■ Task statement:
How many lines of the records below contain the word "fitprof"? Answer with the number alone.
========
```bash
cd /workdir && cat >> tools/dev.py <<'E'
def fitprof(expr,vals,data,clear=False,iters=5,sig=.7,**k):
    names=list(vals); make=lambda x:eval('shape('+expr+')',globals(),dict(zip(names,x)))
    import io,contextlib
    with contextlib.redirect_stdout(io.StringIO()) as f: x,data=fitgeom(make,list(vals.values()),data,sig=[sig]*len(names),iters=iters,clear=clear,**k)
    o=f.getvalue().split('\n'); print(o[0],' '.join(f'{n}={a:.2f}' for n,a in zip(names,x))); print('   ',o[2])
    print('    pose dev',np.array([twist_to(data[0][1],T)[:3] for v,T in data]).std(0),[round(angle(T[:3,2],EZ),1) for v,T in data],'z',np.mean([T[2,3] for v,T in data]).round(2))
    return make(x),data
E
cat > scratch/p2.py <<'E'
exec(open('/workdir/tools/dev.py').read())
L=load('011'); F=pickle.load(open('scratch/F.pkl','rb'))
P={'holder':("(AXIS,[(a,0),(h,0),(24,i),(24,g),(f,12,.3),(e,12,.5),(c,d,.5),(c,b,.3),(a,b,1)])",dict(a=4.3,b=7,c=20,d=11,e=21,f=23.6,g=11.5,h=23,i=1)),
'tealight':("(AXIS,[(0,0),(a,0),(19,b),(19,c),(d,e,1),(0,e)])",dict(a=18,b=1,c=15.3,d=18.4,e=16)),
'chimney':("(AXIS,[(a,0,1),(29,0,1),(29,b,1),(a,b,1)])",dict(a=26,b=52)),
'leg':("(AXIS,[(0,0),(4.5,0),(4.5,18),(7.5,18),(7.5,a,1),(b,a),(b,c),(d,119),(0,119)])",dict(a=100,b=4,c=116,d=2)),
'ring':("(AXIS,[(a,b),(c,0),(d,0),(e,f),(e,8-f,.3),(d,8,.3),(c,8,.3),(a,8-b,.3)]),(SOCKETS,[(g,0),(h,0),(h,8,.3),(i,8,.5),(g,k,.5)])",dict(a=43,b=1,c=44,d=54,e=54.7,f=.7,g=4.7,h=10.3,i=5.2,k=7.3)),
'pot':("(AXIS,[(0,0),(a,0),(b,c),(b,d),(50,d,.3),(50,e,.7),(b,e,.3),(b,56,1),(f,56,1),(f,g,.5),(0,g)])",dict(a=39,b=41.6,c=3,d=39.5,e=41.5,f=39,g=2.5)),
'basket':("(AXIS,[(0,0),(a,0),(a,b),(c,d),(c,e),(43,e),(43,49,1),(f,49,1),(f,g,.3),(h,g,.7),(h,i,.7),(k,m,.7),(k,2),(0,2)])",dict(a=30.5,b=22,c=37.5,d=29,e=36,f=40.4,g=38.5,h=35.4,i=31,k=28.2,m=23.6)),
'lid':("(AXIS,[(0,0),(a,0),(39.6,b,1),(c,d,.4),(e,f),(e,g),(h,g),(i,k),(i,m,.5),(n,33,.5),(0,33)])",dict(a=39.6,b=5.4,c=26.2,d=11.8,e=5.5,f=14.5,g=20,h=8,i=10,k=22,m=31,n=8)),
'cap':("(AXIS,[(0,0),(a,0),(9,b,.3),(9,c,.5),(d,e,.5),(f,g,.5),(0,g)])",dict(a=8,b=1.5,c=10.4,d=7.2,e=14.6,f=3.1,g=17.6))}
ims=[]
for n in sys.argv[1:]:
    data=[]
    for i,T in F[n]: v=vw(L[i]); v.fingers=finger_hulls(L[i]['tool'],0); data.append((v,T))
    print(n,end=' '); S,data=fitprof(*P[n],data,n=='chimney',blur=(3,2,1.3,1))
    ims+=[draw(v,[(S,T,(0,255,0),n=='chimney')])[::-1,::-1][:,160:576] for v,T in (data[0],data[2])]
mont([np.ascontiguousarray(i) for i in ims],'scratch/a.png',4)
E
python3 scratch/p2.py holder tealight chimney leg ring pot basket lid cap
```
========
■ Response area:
2